Vor neuen Geschäftsmodelle sind auch Transhumanisten nicht gefeigt. Ein Upload in die Cloud wird teuer sein. Wer sich nicht die Premium-Version leisten kann, der kann sich dank Werbung auch günstiger digitalisieren lassen.
“What if the immortalization procedure, the emulation and the upload, wound up being so expensive that only the extremely wealthy could afford the ad-free premium subscription, and the rest of us losers had to put up with subsidizing our continued existence through periodic exposure to thoughts or emotions or desires imposed from above, by some external commercial source, in some hellish sponsored content partnership of the self?”
Leider stecken aber die meisten Ansätze den Tod zu überwinden noch in den Kinderschuhen und es dauert noch eine Weile bis sie funktionieren. Auch das ist kein Problem für Transhumanisten. Man muss einfach jedes Jahr das Leben um mehr als ein Jahr verlängern und schon hat man alle Zeit der Welt bis zur Verfügbarkeit der Unsterblichkeit.
“He was referring here to the scenario, projected by the life extension impresario Aubrey de Grey, a scientific advisor at Alcor, whereby for every year that passes, the progress of longevity research is such that average human life expectancy increases by more than a year—a situation that would, in theory, lead to our effectively outrunning death.”
Sein Bericht über Transhumanisten fasziniert und regt zum Denken an. Soll man wirklich seinen Körper kurz vor dem Tod einfrieren lassen und in eine, einsamen Tank in der Wüste die Jahrhunderte überdauern bis jemand einen Weg für das auftauen gefunden hat? Will man in der Cloud eines Anbieters rumgeistern? Das Buch ist gerade im Zuge der regelmässigen medialen Spekulationen rund um die Überwindung des Todes spannend, da es einen Blick hinter die Kulissen erlaubt.

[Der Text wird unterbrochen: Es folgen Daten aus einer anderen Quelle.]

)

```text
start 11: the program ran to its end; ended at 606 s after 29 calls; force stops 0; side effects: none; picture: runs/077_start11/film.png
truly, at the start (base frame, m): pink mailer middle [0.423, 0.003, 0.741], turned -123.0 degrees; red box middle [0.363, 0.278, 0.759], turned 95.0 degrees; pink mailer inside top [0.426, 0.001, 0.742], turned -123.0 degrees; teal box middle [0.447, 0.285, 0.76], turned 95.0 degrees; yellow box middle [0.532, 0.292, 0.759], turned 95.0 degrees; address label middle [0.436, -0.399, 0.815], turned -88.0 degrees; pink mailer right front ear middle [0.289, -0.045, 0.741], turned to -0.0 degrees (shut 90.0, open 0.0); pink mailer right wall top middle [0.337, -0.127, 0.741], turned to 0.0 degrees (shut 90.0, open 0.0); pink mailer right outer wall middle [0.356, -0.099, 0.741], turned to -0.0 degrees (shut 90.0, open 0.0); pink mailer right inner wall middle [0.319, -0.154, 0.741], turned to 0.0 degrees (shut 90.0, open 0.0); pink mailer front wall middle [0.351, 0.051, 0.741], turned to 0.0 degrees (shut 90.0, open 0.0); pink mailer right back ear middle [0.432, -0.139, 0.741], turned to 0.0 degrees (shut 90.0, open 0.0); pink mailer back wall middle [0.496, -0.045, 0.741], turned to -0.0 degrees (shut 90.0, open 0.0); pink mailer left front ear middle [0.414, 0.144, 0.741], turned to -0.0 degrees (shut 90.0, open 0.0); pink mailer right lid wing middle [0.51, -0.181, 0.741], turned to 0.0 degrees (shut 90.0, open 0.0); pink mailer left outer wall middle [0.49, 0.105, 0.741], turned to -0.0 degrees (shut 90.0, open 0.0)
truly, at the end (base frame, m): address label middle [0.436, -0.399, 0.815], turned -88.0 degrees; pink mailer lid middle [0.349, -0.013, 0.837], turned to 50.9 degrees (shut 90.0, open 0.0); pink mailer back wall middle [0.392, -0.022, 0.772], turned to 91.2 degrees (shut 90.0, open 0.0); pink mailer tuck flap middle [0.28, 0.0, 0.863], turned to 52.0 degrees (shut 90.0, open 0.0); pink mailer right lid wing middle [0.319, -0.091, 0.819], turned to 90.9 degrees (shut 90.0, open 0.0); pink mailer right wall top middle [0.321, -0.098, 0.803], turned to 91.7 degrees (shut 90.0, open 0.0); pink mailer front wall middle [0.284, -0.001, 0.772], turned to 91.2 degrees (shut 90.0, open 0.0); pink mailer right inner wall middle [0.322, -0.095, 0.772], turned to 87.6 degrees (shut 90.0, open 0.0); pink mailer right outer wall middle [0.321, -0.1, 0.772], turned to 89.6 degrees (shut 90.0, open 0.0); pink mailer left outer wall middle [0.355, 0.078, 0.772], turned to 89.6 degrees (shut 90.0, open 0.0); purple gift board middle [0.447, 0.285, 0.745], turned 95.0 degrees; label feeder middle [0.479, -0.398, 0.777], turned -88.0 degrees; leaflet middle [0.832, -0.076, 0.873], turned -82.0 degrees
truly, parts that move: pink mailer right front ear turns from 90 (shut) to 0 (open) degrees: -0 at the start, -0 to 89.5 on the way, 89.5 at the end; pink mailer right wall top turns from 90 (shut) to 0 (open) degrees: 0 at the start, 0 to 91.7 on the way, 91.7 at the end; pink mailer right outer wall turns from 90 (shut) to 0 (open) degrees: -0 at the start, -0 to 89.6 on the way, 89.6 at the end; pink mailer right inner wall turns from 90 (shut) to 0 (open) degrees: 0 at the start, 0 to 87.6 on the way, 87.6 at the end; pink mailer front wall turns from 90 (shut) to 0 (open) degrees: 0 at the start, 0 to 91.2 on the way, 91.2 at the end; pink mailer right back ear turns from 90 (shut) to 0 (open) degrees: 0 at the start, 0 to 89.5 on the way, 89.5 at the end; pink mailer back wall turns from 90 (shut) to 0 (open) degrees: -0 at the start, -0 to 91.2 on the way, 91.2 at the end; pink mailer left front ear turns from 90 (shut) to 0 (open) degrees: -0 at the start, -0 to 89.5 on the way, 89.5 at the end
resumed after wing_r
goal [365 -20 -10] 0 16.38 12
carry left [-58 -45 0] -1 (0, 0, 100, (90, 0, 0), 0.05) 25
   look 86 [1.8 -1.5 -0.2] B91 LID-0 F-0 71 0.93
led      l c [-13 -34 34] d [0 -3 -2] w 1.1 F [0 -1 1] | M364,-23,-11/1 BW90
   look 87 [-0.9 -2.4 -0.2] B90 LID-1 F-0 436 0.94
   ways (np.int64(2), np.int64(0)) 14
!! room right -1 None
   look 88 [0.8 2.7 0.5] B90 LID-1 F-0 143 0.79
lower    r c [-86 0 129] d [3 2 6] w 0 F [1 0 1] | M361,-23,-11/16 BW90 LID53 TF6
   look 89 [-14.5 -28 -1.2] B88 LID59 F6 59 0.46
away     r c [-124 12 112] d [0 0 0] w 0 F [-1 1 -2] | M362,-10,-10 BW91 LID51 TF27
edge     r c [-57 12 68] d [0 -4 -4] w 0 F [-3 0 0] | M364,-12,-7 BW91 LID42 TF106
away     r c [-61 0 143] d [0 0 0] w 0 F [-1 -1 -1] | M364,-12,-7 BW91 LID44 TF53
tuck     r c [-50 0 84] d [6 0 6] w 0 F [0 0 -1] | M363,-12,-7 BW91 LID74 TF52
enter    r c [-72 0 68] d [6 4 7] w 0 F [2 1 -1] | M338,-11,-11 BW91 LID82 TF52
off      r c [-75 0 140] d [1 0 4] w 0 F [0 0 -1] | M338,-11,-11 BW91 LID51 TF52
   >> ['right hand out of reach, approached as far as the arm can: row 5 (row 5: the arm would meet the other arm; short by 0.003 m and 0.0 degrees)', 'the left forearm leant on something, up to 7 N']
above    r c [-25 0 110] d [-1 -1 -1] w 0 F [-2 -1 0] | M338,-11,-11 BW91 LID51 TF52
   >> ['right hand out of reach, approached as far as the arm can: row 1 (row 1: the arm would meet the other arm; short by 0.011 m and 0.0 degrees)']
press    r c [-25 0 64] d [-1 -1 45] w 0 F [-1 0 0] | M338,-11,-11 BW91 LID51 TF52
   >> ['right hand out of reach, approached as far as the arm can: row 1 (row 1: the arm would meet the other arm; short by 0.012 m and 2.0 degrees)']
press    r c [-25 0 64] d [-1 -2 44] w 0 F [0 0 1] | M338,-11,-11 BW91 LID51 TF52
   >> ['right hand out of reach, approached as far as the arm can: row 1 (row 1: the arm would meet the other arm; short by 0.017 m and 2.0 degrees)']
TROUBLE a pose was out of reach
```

Konkret: Wer sind die Transhumanisten, was denken sie, wie argumentieren sie, wo stehen sie aktuell auf dem Weg zur Unsterblichkeit?
Aber vielleicht ist ihr Ziel gar nicht so neu, sondern einfach eine modernisierte Variante der Reinkaration.
“Beneath the talk of future technologies, I could hear the murmur of ancient ideas. We were talking about the transmigration of souls, eternal return, reincarnation. Nothing is ever new. Nothing ever truly dies, but is reborn in a new form, a new language, a new substrate.”
(Zitate gesammelt für Dias del Muerte mit Cho Linska, im Dock18 im November 18. Angepasst und veröffentlicht im Juli 2018)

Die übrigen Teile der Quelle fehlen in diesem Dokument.